Liputanjatim.com – Anggota Komisi II DPR dari Fraksi Partai Kebangkitan Bangsa Muhammad Khozin meminta ketegasan Menteri Agraria dan Tata Ruang (ATR) Nusron Wahid dalam menangani konflik agraria yang terjadi di beberapa wilayah di Indonesia. Menteri ATR harus menyiapkan rancangan teknokratik berupa peta jalan (road map) untuk menyelesaikan permasalahan ini.

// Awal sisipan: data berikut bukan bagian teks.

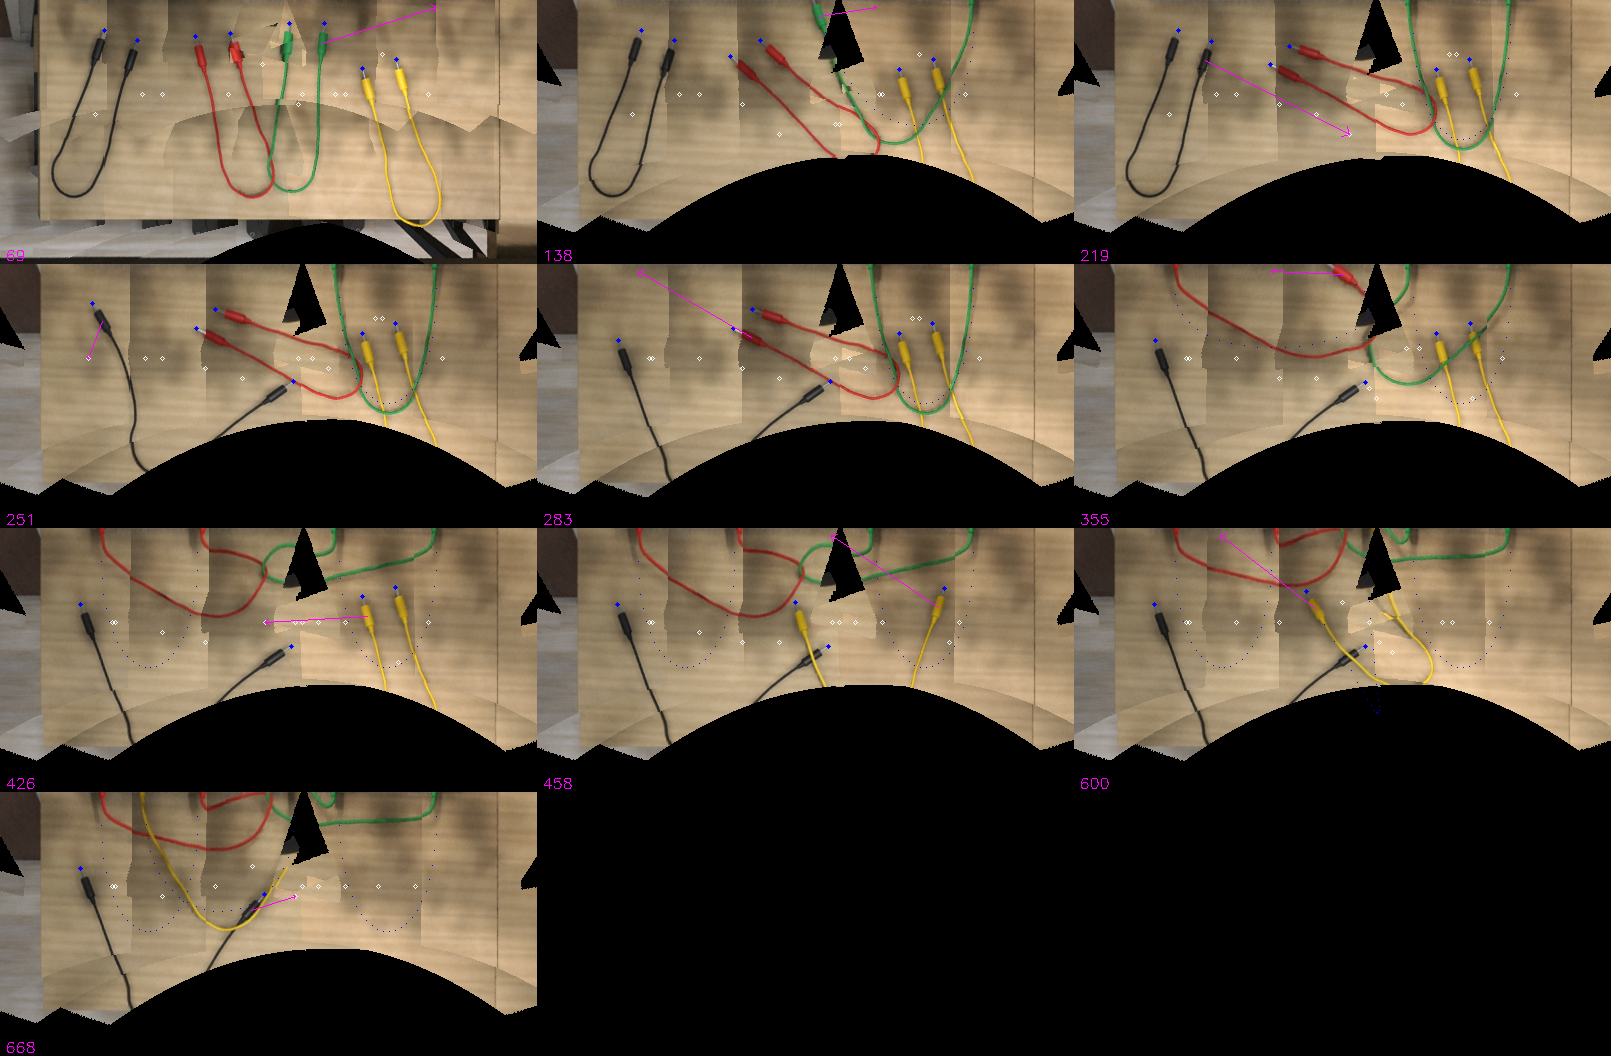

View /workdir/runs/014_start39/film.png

Menurut Muhammad Khozin atu biasanya di panggil Gus Khozin, apa yang telah dilakukan Menteri ATR belum mampu menyelesaikan persoalan secara detail dan tuntas. Ia bahkan mengibaratkan, apa yang dilakukan Menteri ATR hanya sebatas menepihkan uap alias masih belum menyentuh akar persoalan.
Anggota DPR RI Dapil Jatim VI (Jember – Lumajang) ini yakin, kejadian pagar laut atau konflik agraria ini tidak mungkin dilakukan segelintir orang di tingkat bawah tapi ada keterlibatan oknum di tingkat Kabupaten atau Kantor Wilayah (Kanwil).
“Kejahatan di bidang agraria ini tak mungkin berdiri sendiri. Jangan sampai kemudian kita teriak mafia tanah tapi teryata satu di antara kita yang teryata menjadi mafia tanah,” kata Gus Khozin, jumat, (31/1/2025).
Oleh karena itu, ia meminta agar permasalahan pagar laut ini tidak selesai ketika pagar dicabut. “Tapi harus ada punishment yang tegas secara pidana maupun tuntutan secara profesi,” terangnya.
Pengasuh Pondok Pesantren Mahasiswi Al Khozini Jember ini mengatakan jika berdasarkan Pasal 33 ayat 3 UUD 1945, tanah air dan kekayaan alam yang terkandung di dalamnya dikuasai oleh negara dan dimanfaatkan sebesar-besarnya untuk kepentingan rakyat. “Tapi dengan adanya pengklavingan pagar laut, rakyat yang dirugikan sedangkan segelintir penguasa yang diuntungkan. Ini tentunya bertentangan dengan UUD,” ungkapnya.
Pengklavingan sepihak yang menyebabkan konflik agraria ini terjadi di Kampung Tabak Kerbau, Desa gersik Putih, Kabupaten Sumenep, Madura, Jawa Timur. Ia mengatakan, sepanjang pesisir Kabupaten Sumenep telah disulap menjadi tambak dengan status Hak Milik (SHM). Masyarakat telah berupaya melakukan audiensi untuk meminta penjelasan ke Badan Pertanahan Nasional (BPN). “Tapi jawaban yang diperoleh normatif karena dianggap telah sesuai dengan diajukan,” ujarnya.
Padahal, pesisir Kabupaten yang telah disulap menjadi tambak itu berpotensi terjadinya banjir rob. Kawasan itu dinarasikan sebagai daratan yang kemudian terjadi abrasi dan berubah menjadi laut sehingga bisa diklaim secara perorangan. “Saya yakin ini hanya letupan-letupan kecil yang terjadi. Tapi saya yakin, ini juga terjadi di daerah pesisir pantai di Kabupaten lainnya,” pungkasnya.
Ia meminta Kementerian terkait melakukan pengecekan kondisi pengklavingan tambak di Sumenep. “Dirjen harus turun ke lapangan. Jangan hanya sebatas menerima laporan apa yang di atas kertas karena permasalahan ini tidak bisa terakomodir dalam lembaran kertas,” tegasnya.
Terjadinya konflik agraria di beberapa daerah di Indonesia harus menjadi momentum untuk segera menyelesaikan permasalahan serta mencari tahu secara detail apa permasalahan dan melakukan tindakan jika terjadi penyalahgunaan. “Ibarat rumah kalau bocor jangan sibuk sediakan ember. Tapi cari tahu apakah ada genteng yang bocor atau mungkin plafonnya yang roboh,” tandasnya.